2. Iterative row-by-row (optimal)
Each row starts and ends with 1; interior cells are sums of pairs from the previous row.
- Time
- O(n^2)
- Space
- O(n^2) output
function generate(numRows) {
const out = [[1]];
for (let i = 1; i < numRows; i++) {
const prev = out[i - 1];
const row = [1];
for (let j = 1; j < i; j++) row.push(prev[j - 1] + prev[j]);
row.push(1);
out.push(row);
}
return out;
}Tradeoff: Quadratic time, mandatory because the OUTPUT is quadratic. O(1) extra space beyond the output.
Datadog-specific tips
Datadog grades on whether you spot that each row depends only on the previous. They'll follow up with: 'Now compute only the Kth row in O(K) space.' Show that you can roll a single row in place by iterating right-to-left.
Common mistakes
- Allocating each row dynamically with push — fine for JS but inefficient in other languages.

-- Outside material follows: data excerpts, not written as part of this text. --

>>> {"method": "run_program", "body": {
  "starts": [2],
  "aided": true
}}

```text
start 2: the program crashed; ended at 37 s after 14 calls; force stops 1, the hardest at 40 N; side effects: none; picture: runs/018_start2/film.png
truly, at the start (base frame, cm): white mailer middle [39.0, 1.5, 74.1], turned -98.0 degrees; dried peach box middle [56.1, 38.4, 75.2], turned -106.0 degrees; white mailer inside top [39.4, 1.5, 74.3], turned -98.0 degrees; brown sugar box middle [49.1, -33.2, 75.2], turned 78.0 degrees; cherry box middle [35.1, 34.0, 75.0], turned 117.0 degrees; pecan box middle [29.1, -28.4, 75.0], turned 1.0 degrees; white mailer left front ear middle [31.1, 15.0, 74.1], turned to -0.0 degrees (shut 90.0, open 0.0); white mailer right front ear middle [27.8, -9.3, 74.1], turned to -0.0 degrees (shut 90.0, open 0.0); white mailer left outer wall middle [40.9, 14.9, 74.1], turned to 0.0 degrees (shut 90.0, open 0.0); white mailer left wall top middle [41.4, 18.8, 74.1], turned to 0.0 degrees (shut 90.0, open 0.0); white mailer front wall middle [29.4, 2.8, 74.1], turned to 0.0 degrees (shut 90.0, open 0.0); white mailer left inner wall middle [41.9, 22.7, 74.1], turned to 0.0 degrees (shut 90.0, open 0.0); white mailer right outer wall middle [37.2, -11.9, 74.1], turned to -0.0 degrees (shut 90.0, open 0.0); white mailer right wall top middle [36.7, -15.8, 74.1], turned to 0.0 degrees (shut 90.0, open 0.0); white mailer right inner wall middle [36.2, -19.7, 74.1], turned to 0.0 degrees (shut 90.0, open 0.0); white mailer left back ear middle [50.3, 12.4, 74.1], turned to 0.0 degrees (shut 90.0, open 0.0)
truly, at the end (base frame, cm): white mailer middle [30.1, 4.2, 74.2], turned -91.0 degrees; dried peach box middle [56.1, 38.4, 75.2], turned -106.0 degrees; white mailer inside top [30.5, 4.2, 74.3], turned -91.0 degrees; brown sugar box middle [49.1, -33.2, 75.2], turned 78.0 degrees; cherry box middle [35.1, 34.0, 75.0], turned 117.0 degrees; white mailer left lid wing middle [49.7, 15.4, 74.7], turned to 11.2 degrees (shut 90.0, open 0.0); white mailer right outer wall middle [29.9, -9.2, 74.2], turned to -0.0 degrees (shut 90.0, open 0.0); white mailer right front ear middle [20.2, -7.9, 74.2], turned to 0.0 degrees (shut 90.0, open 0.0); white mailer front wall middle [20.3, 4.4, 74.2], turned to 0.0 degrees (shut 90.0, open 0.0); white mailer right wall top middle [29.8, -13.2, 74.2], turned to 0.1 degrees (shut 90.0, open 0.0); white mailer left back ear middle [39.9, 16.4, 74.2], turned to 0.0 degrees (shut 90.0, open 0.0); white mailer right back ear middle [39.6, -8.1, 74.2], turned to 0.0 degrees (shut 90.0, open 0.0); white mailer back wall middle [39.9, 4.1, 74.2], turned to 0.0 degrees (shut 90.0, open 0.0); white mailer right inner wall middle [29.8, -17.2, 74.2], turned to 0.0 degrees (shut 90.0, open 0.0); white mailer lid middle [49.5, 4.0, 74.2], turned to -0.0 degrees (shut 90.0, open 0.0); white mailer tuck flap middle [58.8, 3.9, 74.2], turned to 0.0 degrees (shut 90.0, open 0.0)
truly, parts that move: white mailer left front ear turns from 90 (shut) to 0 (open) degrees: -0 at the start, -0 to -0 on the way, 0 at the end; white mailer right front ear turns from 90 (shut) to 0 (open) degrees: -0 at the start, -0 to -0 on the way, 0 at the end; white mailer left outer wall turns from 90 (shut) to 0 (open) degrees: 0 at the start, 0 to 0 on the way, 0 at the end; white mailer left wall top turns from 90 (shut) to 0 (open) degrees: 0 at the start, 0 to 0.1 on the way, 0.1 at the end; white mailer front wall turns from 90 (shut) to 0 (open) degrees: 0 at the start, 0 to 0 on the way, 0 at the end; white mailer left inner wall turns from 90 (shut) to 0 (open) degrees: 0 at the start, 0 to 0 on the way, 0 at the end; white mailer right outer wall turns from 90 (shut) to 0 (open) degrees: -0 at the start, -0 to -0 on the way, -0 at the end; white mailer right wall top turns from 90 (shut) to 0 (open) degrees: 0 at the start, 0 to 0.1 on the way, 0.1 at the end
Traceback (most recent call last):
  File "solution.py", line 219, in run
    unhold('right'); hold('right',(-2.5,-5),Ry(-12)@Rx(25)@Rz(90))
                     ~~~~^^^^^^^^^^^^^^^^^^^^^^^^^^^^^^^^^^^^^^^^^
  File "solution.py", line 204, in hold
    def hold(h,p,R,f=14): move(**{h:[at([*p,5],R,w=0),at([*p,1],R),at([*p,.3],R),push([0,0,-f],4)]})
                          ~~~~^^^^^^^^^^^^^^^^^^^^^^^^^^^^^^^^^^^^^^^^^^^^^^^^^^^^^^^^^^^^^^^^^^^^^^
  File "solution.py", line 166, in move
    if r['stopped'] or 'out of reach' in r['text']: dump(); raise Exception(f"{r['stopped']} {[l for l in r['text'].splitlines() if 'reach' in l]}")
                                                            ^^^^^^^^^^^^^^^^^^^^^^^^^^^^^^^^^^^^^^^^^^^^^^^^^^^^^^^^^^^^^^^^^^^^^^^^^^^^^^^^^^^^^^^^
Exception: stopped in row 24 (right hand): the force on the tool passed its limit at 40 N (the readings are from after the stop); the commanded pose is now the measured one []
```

- Off-by-one in the inner loop — last row has i+1 entries, easy to miss.
- Trying to use BigInt for n <= 30 — unnecessary overhead.
Follow-up questions
An interviewer at Datadog may pivot to one of these next:
- Pascal's Triangle II (LC 119) — return only the kth row in O(k) space.
- Combinations C(n, k) — direct application.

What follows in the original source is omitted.